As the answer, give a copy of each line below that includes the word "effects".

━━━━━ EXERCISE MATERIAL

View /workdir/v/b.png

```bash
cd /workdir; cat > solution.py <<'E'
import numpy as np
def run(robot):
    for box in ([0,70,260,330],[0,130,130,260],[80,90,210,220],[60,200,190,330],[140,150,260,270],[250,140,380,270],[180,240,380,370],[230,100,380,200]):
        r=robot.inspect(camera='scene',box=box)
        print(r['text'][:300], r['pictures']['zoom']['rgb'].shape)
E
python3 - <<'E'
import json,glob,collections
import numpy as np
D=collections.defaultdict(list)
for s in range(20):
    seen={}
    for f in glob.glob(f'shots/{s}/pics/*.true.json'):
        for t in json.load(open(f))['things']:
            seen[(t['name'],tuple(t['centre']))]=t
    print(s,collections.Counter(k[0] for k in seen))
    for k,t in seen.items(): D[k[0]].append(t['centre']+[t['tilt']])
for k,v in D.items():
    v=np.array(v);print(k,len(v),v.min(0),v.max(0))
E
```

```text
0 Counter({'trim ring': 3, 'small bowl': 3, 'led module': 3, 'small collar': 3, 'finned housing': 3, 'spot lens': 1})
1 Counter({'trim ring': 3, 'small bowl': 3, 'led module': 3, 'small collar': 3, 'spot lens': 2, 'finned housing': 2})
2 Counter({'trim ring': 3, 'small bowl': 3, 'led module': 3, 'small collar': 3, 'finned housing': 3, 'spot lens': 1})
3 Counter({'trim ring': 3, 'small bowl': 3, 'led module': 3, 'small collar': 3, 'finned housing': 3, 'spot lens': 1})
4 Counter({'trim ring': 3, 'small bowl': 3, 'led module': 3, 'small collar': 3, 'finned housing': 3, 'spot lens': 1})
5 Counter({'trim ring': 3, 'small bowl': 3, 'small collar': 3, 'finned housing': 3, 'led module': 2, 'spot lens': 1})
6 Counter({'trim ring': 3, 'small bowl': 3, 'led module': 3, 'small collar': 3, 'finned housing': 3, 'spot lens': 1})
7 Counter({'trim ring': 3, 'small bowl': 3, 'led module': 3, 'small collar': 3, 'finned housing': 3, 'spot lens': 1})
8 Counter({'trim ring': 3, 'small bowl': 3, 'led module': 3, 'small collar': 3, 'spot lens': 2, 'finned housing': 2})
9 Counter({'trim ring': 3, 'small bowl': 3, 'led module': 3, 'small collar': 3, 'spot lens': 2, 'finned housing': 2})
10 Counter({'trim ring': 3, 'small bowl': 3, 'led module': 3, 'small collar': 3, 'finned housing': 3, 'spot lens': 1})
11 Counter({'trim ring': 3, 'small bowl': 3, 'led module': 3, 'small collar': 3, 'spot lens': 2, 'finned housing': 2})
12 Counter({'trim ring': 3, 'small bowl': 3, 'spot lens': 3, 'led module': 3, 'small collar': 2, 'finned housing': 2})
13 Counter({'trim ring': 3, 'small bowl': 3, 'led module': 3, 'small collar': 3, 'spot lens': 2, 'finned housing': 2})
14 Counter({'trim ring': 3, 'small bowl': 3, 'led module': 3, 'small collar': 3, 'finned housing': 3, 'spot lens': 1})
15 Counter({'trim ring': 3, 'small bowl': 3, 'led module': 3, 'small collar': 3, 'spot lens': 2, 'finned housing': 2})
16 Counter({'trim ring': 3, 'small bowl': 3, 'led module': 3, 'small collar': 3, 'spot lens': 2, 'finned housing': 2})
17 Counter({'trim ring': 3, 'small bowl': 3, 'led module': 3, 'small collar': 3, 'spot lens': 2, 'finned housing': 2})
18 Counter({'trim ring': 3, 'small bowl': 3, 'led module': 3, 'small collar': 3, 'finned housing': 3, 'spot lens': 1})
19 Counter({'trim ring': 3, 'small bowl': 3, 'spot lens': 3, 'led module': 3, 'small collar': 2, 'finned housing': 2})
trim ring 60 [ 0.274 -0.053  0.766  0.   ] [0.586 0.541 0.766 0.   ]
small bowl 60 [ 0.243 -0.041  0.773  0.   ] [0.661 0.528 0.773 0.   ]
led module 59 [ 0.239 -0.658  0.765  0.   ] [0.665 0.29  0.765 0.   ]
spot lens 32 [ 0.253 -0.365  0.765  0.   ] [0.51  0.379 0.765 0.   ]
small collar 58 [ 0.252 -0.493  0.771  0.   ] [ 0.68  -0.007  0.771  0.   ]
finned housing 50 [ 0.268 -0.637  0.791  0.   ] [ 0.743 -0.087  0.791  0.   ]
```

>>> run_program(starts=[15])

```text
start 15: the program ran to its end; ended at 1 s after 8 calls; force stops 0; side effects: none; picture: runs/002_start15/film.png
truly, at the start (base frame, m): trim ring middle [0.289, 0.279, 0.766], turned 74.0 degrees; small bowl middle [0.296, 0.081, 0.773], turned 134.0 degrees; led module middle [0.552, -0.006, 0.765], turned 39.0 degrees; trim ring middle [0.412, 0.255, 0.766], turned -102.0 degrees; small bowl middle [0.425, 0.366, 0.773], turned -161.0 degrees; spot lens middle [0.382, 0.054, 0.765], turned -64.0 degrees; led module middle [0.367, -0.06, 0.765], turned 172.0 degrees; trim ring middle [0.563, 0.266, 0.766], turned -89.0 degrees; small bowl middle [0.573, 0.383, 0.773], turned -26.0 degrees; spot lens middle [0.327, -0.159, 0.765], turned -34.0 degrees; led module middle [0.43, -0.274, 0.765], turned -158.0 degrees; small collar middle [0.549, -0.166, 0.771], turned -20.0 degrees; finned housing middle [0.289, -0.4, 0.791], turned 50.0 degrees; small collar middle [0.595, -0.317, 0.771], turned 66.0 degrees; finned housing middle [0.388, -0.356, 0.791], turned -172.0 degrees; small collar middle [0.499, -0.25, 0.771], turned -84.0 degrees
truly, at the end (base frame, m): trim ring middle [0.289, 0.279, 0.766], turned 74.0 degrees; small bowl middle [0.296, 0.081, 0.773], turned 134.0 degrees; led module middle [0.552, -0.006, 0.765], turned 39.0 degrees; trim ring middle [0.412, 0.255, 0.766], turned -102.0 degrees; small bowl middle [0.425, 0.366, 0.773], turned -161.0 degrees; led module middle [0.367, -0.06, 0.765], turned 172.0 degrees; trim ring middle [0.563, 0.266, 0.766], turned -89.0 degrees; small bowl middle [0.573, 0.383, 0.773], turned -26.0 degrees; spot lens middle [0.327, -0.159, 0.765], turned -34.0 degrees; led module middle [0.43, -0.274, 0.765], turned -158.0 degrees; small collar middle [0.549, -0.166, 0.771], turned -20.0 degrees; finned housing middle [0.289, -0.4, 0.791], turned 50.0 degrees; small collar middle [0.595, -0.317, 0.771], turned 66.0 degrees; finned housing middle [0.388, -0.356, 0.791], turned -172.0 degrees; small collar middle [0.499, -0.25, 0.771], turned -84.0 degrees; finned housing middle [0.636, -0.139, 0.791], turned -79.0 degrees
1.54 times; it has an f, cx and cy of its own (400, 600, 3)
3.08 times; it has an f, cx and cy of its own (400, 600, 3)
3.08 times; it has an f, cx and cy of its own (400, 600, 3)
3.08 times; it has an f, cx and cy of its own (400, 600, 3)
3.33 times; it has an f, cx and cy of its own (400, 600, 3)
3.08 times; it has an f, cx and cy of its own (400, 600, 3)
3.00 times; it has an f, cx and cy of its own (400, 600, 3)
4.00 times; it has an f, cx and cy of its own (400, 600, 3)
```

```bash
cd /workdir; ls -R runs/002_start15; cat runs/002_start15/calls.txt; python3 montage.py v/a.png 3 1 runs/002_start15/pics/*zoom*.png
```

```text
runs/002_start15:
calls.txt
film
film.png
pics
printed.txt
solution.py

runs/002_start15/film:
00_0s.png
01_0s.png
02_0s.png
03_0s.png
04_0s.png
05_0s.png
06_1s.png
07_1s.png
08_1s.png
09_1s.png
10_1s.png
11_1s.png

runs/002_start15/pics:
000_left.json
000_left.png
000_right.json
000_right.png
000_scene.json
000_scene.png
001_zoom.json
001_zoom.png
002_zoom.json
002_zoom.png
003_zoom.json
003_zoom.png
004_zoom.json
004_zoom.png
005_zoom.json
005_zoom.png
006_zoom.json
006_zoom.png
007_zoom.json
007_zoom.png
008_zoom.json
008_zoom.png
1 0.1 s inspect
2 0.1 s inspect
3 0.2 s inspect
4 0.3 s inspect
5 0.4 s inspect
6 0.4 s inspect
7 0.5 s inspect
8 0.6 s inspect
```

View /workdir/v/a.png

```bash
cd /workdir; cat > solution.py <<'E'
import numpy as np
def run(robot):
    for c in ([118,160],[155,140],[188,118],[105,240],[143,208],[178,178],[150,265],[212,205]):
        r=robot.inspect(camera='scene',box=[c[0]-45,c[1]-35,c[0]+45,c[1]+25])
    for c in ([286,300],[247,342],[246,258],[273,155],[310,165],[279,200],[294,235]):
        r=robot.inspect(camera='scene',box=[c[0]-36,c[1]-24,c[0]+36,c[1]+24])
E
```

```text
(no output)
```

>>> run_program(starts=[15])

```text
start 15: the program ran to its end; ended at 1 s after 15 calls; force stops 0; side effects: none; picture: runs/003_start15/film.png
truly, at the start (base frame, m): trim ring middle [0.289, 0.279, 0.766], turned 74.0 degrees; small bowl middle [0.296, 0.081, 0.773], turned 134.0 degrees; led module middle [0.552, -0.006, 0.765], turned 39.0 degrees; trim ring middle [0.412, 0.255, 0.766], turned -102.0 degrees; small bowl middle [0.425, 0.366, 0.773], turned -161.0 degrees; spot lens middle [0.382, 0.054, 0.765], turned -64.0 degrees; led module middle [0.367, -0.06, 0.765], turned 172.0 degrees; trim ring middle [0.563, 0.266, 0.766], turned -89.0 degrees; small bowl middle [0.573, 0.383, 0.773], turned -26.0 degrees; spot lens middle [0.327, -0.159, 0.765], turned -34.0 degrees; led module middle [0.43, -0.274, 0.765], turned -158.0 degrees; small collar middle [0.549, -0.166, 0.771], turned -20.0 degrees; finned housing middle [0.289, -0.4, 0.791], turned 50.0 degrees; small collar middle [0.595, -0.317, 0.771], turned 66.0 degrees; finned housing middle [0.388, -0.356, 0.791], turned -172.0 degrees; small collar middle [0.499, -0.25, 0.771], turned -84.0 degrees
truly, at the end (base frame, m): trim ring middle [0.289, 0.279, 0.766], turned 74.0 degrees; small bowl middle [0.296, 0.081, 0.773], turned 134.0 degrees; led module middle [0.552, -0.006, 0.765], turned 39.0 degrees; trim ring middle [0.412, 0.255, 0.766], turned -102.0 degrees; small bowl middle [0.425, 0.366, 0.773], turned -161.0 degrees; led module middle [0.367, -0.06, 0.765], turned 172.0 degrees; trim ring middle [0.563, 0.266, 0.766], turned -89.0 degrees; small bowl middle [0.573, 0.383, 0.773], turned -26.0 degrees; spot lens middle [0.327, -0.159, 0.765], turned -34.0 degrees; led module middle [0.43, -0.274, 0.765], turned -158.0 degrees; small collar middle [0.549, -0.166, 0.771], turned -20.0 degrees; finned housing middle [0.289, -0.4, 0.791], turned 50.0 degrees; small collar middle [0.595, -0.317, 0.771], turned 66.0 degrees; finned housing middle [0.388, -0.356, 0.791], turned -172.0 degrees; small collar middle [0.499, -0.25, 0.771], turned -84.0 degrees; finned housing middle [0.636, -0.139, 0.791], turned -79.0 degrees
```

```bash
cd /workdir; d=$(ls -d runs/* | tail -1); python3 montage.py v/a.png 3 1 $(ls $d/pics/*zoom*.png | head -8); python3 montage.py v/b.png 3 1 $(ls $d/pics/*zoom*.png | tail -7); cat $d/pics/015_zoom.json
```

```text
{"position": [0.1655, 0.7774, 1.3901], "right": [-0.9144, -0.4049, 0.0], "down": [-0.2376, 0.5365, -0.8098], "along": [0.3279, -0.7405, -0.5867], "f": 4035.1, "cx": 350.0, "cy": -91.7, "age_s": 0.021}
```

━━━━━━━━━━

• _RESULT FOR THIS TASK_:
start 15: the program ran to its end; ended at 1 s after 8 calls; force stops 0; side effects: none; picture: runs/002_start15/film.png
start 15: the program ran to its end; ended at 1 s after 15 calls; force stops 0; side effects: none; picture: runs/003_start15/film.png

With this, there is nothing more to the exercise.